Advances in Multidimensional Cardiac Biosensing Technologies: From Electrophysiology to Mechanical Motion and Contractile Force

Abstract
Cardiovascular disease is currently a leading killer to human, while drug‐induced cardiotoxicity remains the main cause of the withdrawal and attrition of drugs. Taking clinical correlation and throughput into account, cardiomyocyte is perfect as in vitro cardiac model for heart disease modeling, drug discovery, and cardiotoxicity assessment by accurately measuring the physiological multiparameters of cardiomyocytes. Remarkably, cardiomyocytes present both electrophysiological and biomechanical characteristics due to the unique excitation–contraction coupling, which plays a significant role in studying the cardiomyocytes. This review mainly focuses on the recent advances of biosensing technologies for the 2D and 3D cardiac models with three special properties: electrophysiology, mechanical motion, and contractile force.
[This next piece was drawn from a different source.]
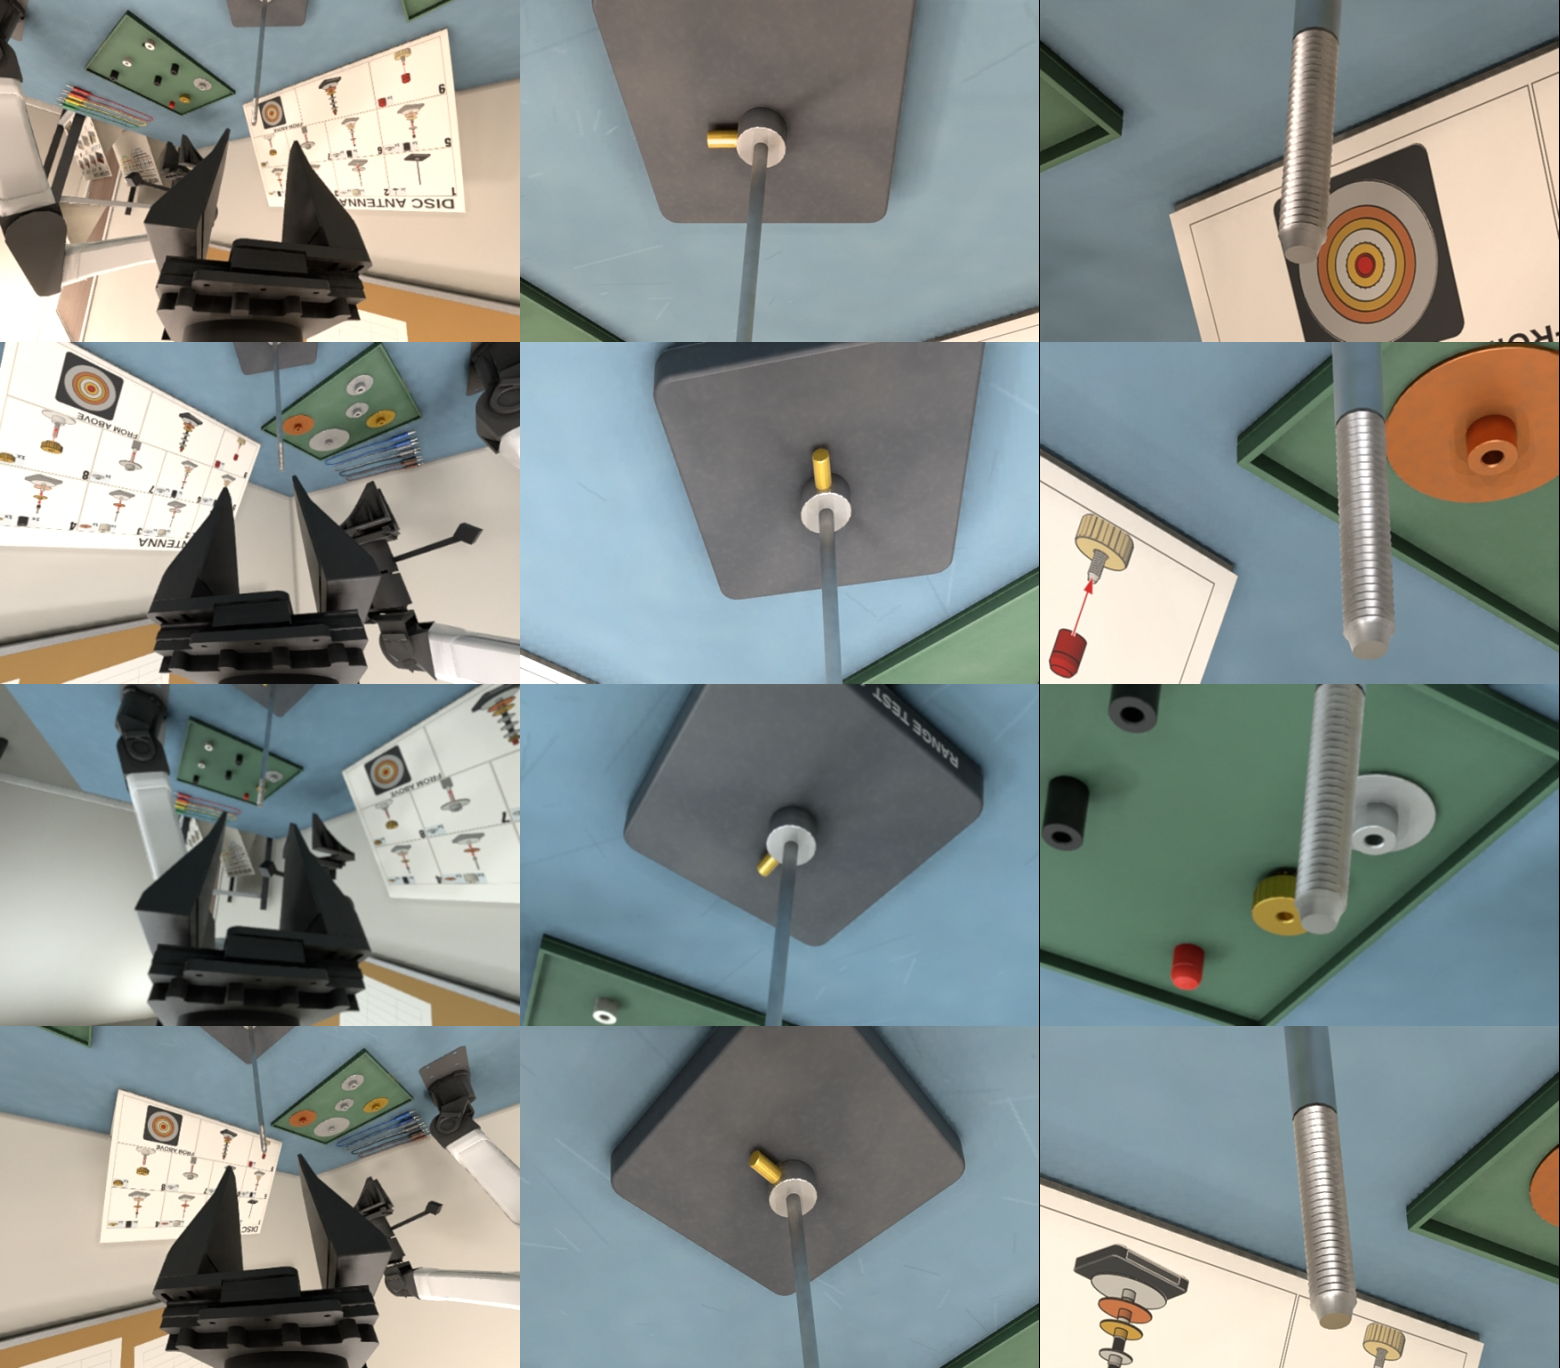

These high‐performance multidimensional cardiac models are popular and effective to rebuild and mimic the heart in vitro. To help understand the high‐quality and accurate physiologies, related detection techniques are highly demanded, from microtechnology to nanotechnology, from extracellular to intracellular recording, from multiple cells to single cell, and from planar to 3D models. Furthermore, the characteristics, advantages, limitations, and applications of these cardiac biosensing technologies, as well as the future development prospects should contribute to the systematization and expansion of knowledge.
Funding Information
  • National Natural Science Foundation of China (31627801, 51861145307, 61901412, 31800826)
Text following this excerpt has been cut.